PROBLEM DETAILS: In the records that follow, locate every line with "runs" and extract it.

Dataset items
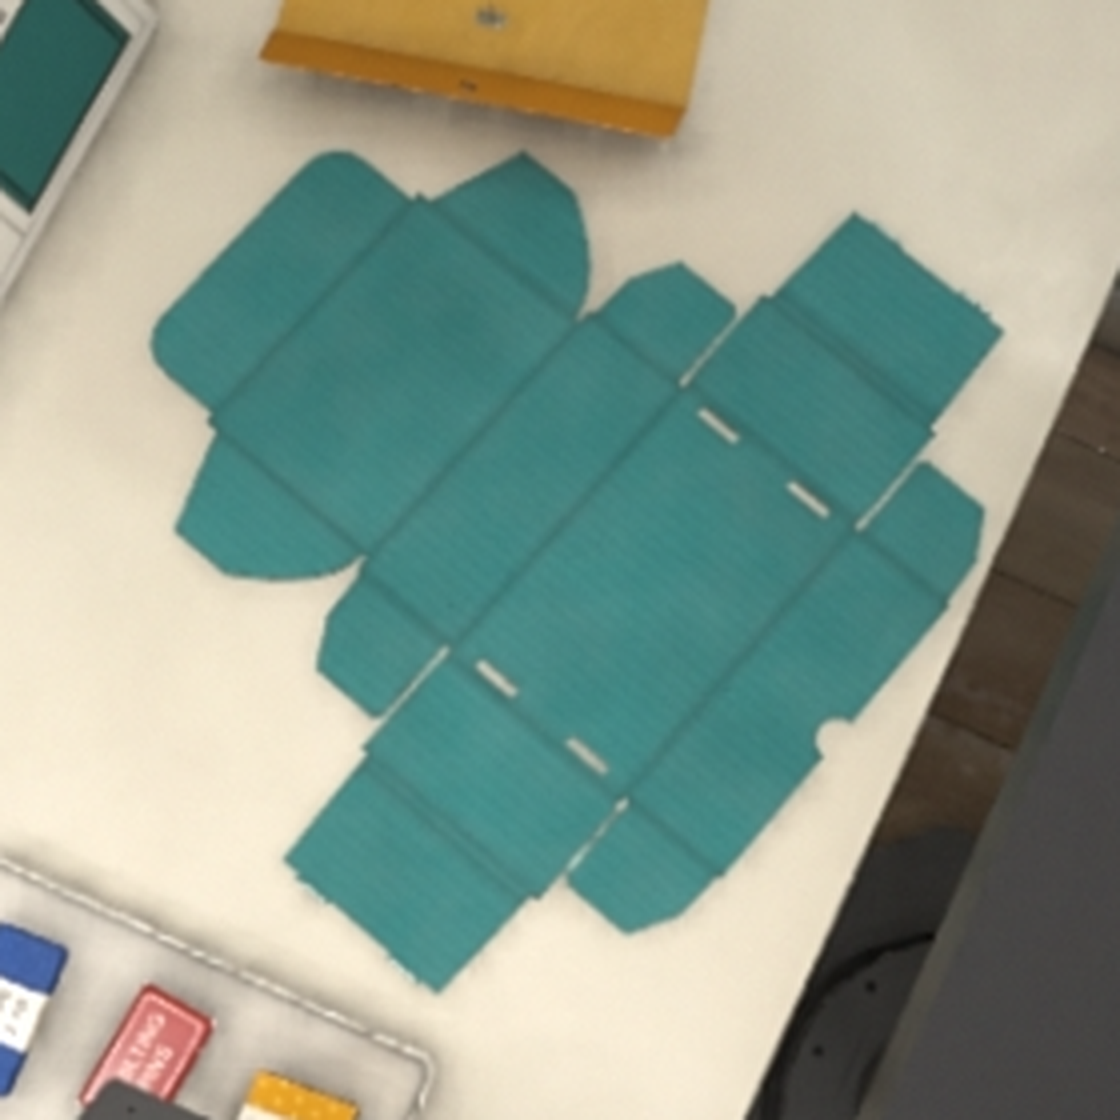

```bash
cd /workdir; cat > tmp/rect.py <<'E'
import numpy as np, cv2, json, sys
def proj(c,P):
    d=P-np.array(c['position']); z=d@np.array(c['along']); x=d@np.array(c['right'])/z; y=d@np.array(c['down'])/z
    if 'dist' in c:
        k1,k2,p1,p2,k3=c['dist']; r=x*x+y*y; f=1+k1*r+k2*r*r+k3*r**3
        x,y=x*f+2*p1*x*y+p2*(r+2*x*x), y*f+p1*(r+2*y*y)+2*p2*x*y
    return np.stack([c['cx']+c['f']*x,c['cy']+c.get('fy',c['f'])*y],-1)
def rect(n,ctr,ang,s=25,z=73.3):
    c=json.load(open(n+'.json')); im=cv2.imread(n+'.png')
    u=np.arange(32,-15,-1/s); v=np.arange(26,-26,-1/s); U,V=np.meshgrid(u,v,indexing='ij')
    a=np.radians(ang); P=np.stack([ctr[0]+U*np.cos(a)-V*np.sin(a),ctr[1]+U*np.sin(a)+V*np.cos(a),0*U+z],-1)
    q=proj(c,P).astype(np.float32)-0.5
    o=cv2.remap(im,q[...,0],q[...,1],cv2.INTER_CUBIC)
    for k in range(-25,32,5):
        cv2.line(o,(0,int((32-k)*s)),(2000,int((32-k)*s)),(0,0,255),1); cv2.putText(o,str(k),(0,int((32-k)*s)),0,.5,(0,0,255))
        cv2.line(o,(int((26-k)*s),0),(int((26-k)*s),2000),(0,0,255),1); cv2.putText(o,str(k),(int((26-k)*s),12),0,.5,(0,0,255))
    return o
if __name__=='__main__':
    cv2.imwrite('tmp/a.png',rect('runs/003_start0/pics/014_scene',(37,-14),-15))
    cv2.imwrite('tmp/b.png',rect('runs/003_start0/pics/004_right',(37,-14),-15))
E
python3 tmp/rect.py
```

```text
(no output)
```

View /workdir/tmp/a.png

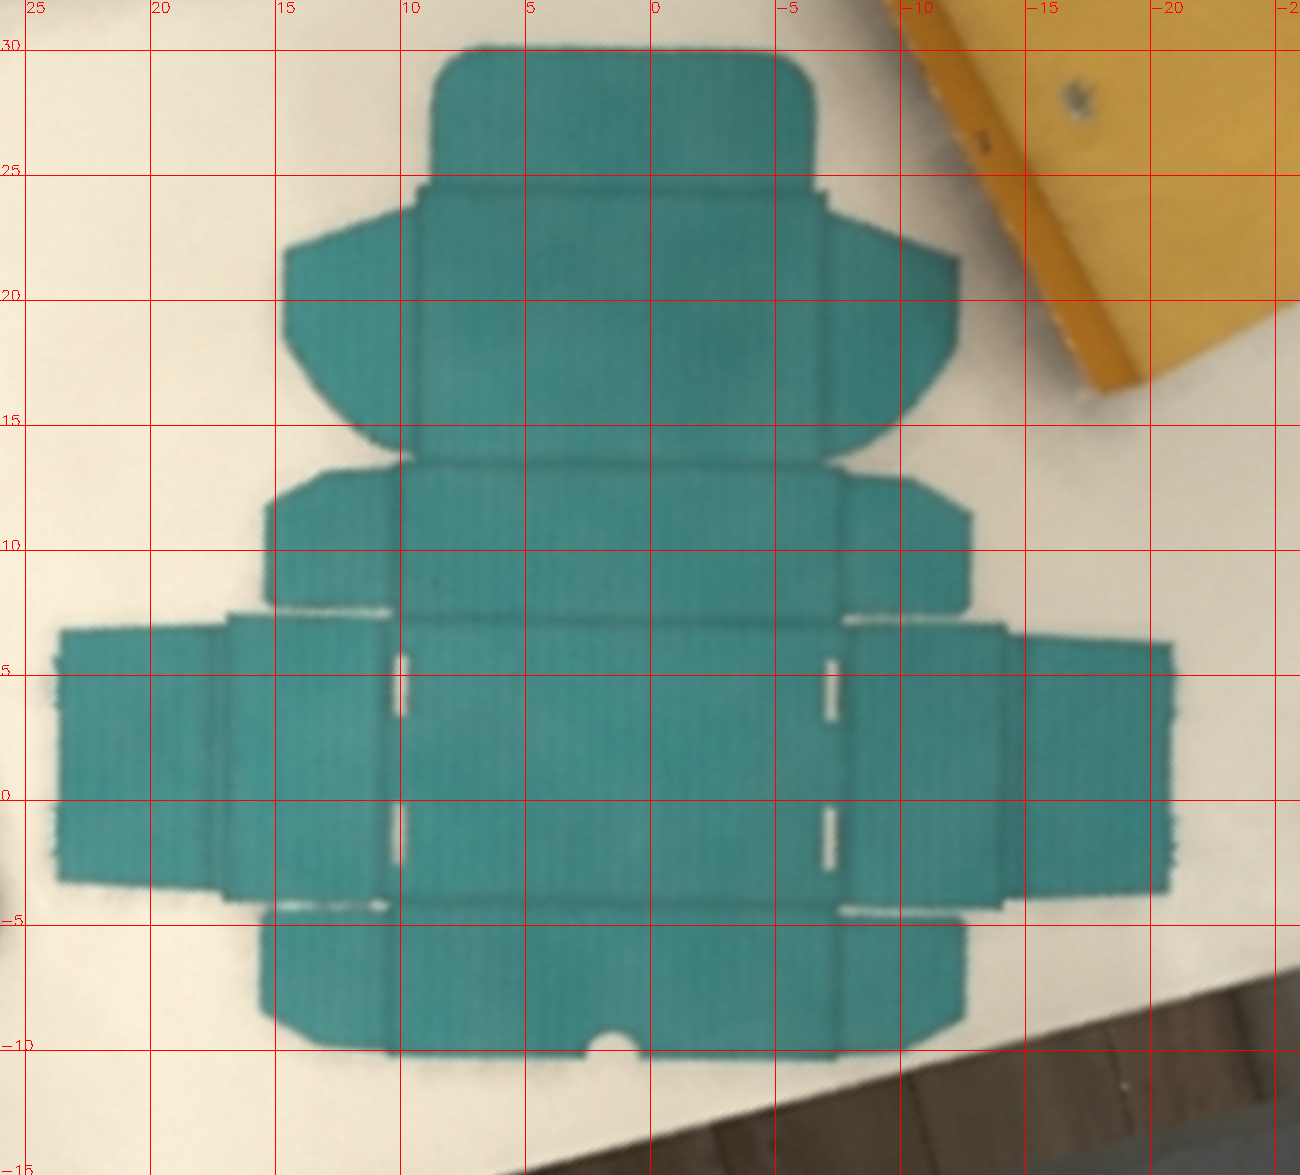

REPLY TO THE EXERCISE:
    cv2.imwrite('tmp/a.png',rect('runs/003_start0/pics/014_scene',(37,-14),-15))
    cv2.imwrite('tmp/b.png',rect('runs/003_start0/pics/004_right',(37,-14),-15))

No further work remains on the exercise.